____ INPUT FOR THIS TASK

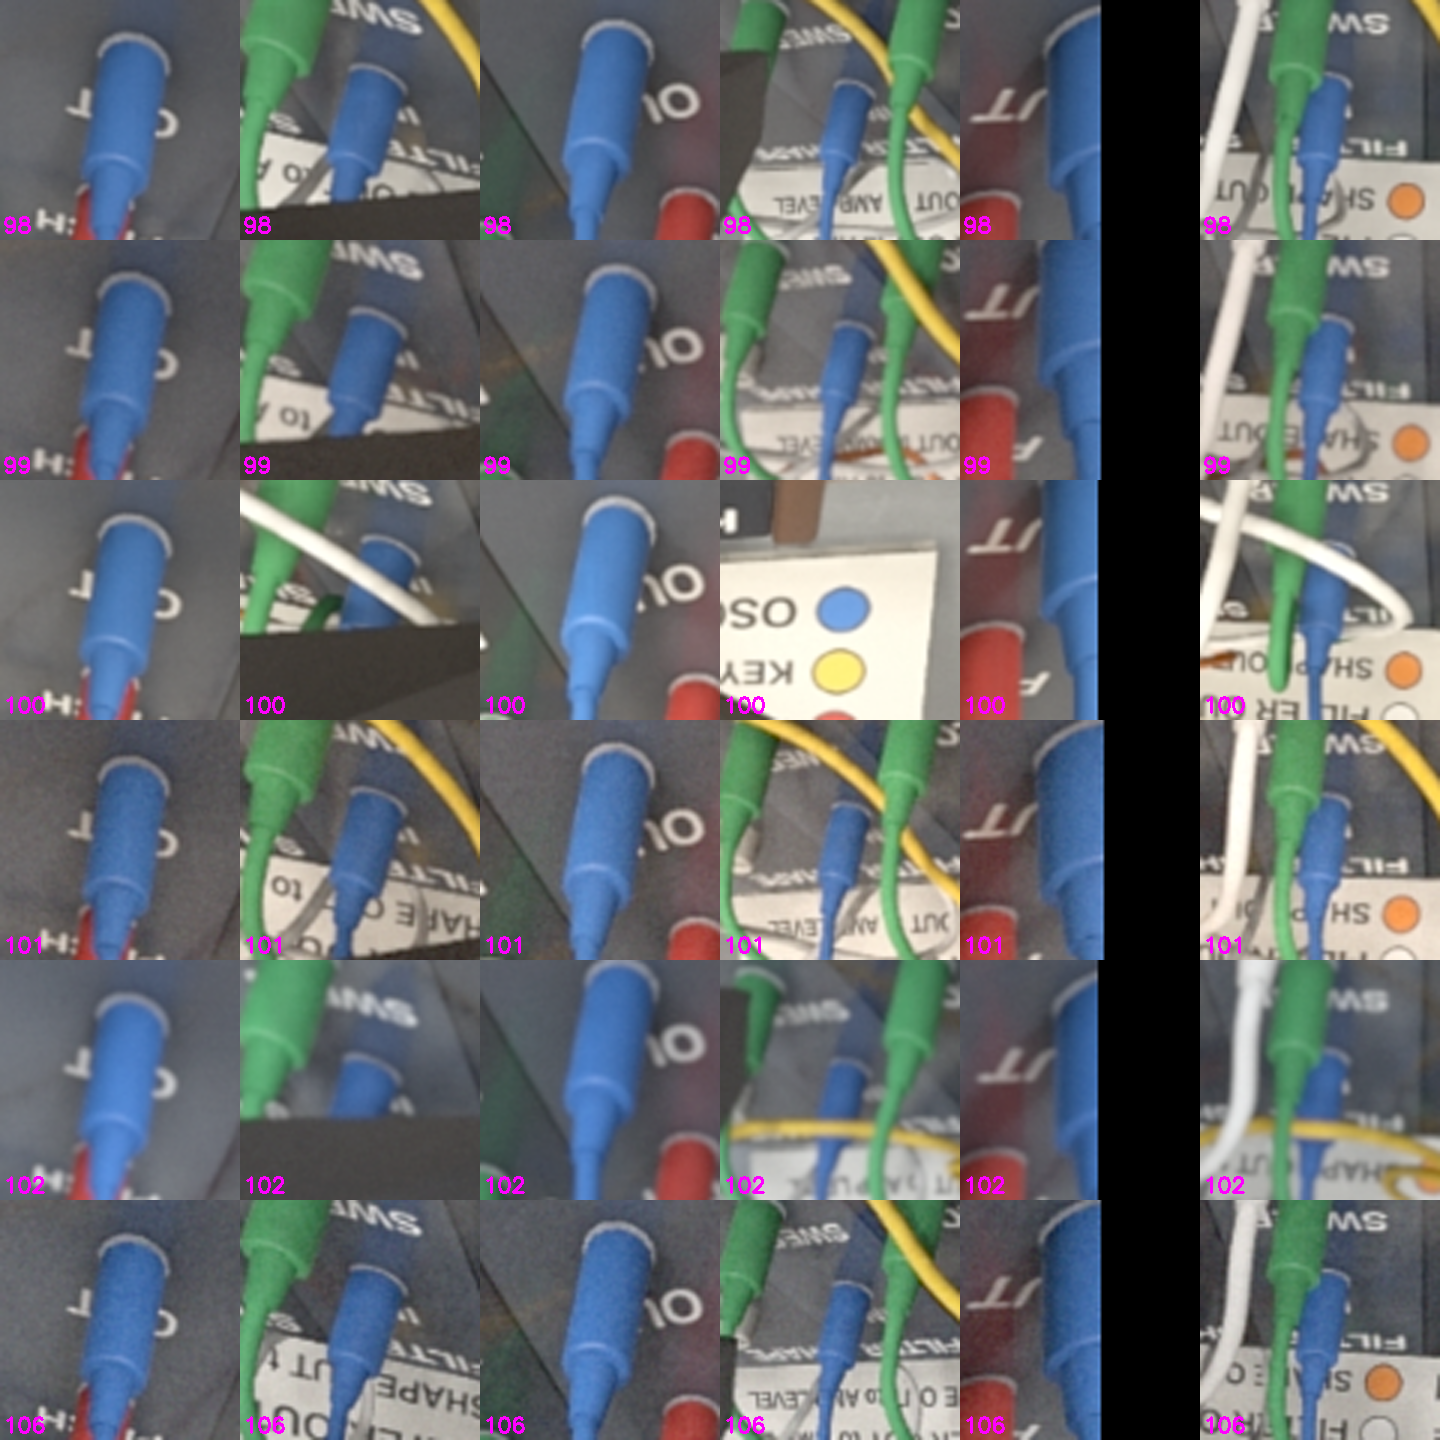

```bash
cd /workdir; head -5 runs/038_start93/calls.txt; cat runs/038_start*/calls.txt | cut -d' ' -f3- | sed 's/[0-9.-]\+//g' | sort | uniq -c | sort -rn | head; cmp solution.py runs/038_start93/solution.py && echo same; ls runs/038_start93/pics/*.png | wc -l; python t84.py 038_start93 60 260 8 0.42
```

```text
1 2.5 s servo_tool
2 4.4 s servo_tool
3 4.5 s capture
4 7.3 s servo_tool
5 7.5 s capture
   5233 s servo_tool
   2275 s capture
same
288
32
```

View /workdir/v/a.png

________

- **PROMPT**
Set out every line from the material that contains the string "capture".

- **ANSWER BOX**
3 4.5 s capture
5 7.5 s capture
   2275 s capture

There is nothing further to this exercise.